Proposals should consider integrative approaches that build on advances in all relevant fields of science and technology, including elements such as novel in vitro[[This may include animal-derived material]] and in silico tools and the understanding of human biology and related toxicity pathways, with the aim of proposing and demonstrating scientifically valid means for comprehensive safety assessment of chemical substances without resorting to animal testing. Priority should be on systemic health effects in humans. Exploitation of qualitative and quantitative information and knowhow from animal, clinical, epidemiological, exposure and biomonitoring studies is encouraged where appropriate to inform research strategies and to establish the scientific credibility of the approaches proposed for relevant decision-making contexts. In addition, attention should be given to establishing and pursuing concrete measures to seek acceptance and uptake by end-users striving to address safety assessment challenges in support of product development and addressing regulatory information requirements.

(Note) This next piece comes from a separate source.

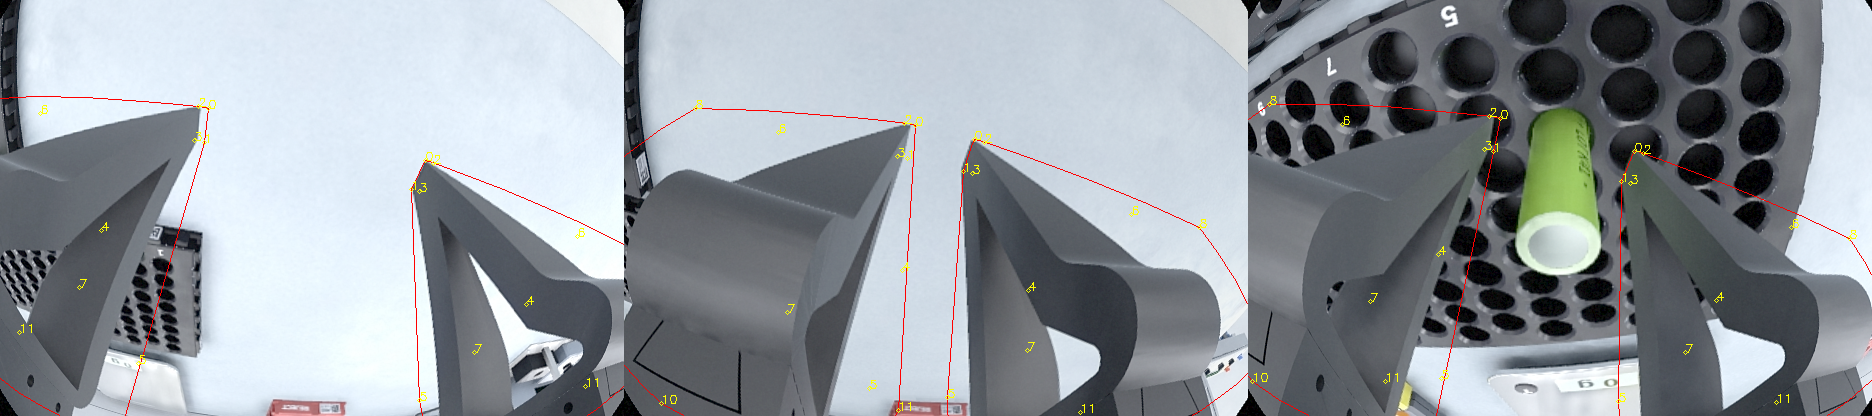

Proposals could consider the involvement of the European Commission's Joint Research Centre (JRC) to provide add-value regarding such aspects as supporting validation of emerging approaches, promotion of research results, and the interfacing with the regulatory community. In this respect, the JRC is open to collaborate with any successful proposal after the selection process has been completed.
As a way to facilitate progress and to accelerate the harmonisation, acceptance and promotion of new approaches worldwide, applicants are encouraged to seek cooperation with industry and collaboration with any relevant complementary initiatives as well as with regulatory bodies.
The Commission considers that proposals requesting a contribution from the EU of between EUR 10 and 20 million would allow this specific challenge to be addressed appropriately. Nonetheless, this does not preclude submission and selection of proposals requesting other amounts.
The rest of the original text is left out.